Operator: Your next question comes from William McKeever with UBS.

 

<Q – William McKeever>: Yes, just on the details – are there any collars on the deal?

 

<A – William W. McGuire>: No, it is a fixed exchanged ratio. There are no collars.

 

<Q – William McKeever>: And okay, and then a question for Chuck Berg. If you look at other acquisitions that have taken place in the marketplace, you know, some of the shareholders at Oxford might argue that 11 times next year’s earnings seems a bit on the low side. How would you respond to that?

 

<A – Charles Berg>: Well, first of all we looked at the strategic fit, you know. I think as everyone has said it creates tremendous opportunities for our company and our shareholders in terms of the business itself, particularly on the growth side. Among some of those bigger customers, we have done well, but we have had some challenges with respect to the ability to deliver the national platform.
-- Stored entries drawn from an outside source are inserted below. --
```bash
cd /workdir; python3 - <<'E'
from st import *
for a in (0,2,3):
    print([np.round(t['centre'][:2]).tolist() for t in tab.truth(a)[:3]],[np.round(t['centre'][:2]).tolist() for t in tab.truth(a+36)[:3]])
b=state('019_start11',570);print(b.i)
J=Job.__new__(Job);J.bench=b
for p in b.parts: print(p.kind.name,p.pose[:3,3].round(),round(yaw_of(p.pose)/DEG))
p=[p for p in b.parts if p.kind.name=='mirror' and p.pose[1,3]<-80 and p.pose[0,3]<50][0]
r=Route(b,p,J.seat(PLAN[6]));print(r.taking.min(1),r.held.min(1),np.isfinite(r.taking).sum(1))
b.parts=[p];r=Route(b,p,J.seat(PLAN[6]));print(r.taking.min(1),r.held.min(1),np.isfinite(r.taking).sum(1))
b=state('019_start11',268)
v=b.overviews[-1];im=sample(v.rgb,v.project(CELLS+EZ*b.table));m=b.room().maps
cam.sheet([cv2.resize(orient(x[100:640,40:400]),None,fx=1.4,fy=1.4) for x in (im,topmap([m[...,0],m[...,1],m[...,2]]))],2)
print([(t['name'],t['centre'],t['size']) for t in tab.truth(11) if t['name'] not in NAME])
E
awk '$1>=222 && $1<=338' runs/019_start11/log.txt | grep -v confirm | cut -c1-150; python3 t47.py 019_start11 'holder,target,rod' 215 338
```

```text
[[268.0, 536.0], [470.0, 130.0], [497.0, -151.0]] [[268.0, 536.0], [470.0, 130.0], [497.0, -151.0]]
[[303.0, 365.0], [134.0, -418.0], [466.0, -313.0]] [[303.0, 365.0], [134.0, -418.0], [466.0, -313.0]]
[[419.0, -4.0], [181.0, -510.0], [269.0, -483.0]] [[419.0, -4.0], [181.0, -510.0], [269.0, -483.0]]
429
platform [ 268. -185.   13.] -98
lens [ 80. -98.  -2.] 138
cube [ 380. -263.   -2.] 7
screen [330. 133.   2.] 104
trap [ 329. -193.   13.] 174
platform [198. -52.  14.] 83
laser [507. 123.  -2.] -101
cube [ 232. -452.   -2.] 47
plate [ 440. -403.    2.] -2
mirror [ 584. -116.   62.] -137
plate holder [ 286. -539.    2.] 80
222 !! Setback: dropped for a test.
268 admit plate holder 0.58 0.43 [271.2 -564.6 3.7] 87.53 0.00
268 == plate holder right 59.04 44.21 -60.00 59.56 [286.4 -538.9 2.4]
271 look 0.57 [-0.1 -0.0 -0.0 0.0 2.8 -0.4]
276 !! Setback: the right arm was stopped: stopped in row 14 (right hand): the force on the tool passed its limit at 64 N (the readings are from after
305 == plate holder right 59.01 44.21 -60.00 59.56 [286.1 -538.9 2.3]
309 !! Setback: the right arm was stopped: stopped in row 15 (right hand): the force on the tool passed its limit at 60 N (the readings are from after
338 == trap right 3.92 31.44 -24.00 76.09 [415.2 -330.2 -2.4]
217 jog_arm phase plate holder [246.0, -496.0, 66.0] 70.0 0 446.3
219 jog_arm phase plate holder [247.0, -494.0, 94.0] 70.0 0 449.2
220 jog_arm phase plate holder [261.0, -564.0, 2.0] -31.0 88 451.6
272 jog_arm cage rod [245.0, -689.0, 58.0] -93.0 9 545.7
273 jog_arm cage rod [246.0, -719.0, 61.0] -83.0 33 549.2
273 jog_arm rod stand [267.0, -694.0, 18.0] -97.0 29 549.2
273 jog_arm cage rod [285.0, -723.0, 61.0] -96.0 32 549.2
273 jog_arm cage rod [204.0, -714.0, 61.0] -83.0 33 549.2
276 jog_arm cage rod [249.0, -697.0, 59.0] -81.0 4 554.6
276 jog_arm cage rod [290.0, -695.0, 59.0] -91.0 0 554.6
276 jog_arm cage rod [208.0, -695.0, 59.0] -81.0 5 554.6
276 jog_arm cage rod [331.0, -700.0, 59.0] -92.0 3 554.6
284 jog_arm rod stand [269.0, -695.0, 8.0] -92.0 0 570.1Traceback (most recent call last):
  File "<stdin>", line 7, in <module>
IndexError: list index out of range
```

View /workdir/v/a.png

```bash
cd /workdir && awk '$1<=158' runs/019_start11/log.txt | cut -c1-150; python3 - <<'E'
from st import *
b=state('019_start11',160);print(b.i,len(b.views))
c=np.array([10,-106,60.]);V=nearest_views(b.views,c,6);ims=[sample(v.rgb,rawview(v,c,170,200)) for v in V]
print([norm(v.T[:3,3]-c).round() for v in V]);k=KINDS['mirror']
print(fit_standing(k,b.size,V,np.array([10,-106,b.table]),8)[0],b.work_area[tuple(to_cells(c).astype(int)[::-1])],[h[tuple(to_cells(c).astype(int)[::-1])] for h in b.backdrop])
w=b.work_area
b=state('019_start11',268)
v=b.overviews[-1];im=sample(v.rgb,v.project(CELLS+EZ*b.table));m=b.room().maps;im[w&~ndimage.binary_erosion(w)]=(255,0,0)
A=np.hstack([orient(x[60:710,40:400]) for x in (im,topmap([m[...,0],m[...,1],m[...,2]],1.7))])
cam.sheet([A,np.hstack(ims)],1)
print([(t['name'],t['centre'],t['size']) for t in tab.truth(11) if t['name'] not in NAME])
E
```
Our performance has been consistent, it’s been strong and you know, it’s really a matter of how our company has performed, our financial results, and a rational transaction in terms of pricing. And we think, we, you know, are delivering real value to our shareholder with this transaction and that’s the way we look at it.

 

<Q – William McKeever>: Okay. And then last question is on – you talked about synergies in ‘05, then in 2006 do we assume that in addition to the regular earnings-per-share growth, that there would still be benefit from this merger in terms of operating cost, and then the revenue synergies kick in as well, so it’s a gift that keeps on giving for two years, is that a fair way to assess it?

 

<A – William W. McGuire>: Steve will be specific, but in broad terms, I think you will see us remaining very bullish about the business opportunities and the performance of this company and the combined companies for many years to come. Steve?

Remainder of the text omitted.